Торопливо оделась и, бросив на ходу удивленной Вере Петровне: «Обедать не буду!» – выскочила на улицу. Голода она не чувствовала – аппетит пропал. Пометавшись несколько минут напрасно в поисках такси, она быстрым шагом направилась в сторону Арбатской площади, благо до нее рукой подать.


Ольга Матвеевна встретила Светлану в дверях и, не говоря ни слова, проводила в комнату. Там они уселись друг против друга за круглым столом, покрытым старинной бархатной скатертью, и только тогда хозяйка заговорила:

– Спасибо, Светочка! Я знала, что ты примчишься по первому зову. Миша все делает правильно. – Выпрямилась на стуле, строго и требовательно взглянула на Свету и наставительно произнесла: – Буду говорить с тобой как с невестой моего сына, ты для меня как дочь. Миша мне сказал о своих планах, и я считаю, что он поступает мудро. В нем говорит кровь его славных предков.

Сделала паузу и, убедившись, что Светлана уважительно ее слушает, торжественно продолжала:

– Вы правильно делаете, что женитесь. Я уверена, что ваш брак благословили небеса, – так идеально вы с Мишей подходите друг другу. Закрепите его по Божьему закону – а вы повенчаетесь, такова традиция нашей семьи, – и вам не страшны любые испытания! Господь соединит вас неразрывными узами навсегда!

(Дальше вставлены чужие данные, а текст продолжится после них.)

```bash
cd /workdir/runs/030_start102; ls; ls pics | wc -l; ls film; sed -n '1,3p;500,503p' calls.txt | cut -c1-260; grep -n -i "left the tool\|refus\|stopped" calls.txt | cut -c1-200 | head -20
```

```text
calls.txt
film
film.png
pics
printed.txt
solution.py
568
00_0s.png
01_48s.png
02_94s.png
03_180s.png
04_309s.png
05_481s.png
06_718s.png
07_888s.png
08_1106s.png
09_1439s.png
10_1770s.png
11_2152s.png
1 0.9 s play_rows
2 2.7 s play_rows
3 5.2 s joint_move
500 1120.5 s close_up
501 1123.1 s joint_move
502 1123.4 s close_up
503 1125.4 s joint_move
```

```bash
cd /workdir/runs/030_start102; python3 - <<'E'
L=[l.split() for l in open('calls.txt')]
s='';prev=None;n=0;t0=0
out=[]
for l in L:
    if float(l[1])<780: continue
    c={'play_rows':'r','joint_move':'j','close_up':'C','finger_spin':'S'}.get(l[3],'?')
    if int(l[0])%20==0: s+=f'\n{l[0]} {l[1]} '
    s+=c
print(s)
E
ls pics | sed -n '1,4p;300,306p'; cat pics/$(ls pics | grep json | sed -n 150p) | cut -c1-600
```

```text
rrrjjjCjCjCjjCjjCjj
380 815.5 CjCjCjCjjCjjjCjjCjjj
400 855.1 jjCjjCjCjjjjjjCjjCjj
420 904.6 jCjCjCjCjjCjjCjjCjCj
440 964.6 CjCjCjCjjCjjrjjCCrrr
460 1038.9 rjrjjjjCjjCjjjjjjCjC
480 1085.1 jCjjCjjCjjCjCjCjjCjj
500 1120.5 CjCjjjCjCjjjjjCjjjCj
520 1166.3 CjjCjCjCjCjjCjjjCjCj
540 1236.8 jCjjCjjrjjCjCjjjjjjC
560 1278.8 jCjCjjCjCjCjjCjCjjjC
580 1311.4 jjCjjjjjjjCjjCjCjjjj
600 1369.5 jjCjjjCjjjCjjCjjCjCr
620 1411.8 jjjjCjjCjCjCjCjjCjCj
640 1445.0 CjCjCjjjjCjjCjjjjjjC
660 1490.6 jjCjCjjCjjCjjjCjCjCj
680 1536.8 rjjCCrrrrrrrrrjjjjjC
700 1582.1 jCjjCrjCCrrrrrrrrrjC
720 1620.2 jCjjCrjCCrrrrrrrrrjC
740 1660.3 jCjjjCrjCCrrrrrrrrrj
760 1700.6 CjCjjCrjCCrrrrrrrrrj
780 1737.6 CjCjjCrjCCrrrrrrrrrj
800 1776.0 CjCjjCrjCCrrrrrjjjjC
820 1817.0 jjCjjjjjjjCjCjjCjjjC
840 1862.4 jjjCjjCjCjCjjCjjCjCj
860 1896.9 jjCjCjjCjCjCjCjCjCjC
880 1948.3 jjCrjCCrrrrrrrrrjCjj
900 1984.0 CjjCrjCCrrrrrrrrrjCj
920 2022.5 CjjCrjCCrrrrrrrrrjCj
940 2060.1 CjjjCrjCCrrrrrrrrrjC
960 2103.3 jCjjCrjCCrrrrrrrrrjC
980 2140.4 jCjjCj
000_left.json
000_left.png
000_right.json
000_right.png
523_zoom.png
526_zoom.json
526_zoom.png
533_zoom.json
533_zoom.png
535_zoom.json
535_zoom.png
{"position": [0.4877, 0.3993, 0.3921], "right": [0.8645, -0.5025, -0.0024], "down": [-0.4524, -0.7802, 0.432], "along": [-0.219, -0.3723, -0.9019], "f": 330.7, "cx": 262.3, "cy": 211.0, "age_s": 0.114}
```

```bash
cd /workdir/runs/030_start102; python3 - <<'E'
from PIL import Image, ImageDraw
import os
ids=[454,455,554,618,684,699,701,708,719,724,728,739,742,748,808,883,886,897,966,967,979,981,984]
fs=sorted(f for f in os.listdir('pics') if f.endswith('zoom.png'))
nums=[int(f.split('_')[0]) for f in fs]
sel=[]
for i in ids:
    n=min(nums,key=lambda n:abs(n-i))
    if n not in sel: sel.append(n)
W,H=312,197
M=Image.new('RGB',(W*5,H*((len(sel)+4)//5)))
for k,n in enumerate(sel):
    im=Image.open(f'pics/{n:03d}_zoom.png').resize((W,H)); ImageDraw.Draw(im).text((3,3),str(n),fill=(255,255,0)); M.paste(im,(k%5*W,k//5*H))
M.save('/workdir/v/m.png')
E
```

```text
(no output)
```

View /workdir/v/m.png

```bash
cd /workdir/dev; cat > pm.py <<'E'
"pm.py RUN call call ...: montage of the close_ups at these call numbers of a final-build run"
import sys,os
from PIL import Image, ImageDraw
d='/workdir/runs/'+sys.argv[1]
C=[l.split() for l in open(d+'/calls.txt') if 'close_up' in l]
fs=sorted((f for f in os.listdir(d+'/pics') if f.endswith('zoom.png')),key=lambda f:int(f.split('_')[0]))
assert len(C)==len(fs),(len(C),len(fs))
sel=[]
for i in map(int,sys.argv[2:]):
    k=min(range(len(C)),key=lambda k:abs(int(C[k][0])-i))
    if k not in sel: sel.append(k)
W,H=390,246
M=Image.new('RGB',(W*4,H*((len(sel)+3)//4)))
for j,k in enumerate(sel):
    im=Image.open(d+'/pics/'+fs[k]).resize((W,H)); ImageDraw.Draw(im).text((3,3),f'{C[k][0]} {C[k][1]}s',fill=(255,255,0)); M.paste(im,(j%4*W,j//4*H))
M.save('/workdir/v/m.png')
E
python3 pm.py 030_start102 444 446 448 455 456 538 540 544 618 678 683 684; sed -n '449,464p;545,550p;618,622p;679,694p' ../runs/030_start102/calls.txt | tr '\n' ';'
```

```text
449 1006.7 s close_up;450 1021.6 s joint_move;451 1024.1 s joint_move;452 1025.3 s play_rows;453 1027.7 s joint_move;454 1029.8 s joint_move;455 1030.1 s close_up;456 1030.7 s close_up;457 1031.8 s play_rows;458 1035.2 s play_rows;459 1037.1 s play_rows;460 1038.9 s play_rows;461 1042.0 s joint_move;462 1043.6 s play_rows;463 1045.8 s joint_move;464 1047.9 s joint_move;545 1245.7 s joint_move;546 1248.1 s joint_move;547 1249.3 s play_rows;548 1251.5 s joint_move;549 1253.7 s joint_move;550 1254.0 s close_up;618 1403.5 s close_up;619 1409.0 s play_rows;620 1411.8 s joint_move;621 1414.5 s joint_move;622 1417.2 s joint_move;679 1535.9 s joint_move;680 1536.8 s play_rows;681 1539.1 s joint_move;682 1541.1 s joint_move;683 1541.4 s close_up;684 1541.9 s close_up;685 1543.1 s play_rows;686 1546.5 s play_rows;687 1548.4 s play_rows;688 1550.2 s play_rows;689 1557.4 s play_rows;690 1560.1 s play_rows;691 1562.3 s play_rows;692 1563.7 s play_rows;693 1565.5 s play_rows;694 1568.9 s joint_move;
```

Ольга Матвеевна остановилась, перевела дыхание и уже без прежнего пафоса тихо произнесла:

– Если же вам выпадет тяжелый жребий, то, даст Бог, останется живая память о моем дорогом сыне. Не допустит Господь, чтобы угас древний русский род! – И, не выдержав душевного напряжения, она всплакнула, утирая глаза изящным батистовым платочком.

Понимая, что творится у нее в душе, сама еле сдерживая готовые прорваться слезы, Светлана встала, подошла к ней сзади, ласково обняла за плечи.

– Успокойтесь, дорогая Ольга Матвеевна! Все будет в порядке. Миша обязательно вернется! – И прижалась щекой к ее мокрой щеке, шепча: – Я... я это сердцем чувствую! Можете не сомневаться – не оскорблю памяти Мишиных предков, хоть сама я черная крестьянка, – не удержалась она от мягкого упрека: ее задели нотки, как ей показалось, дворянского высокомерия, прозвучавшие у будущей свекрови.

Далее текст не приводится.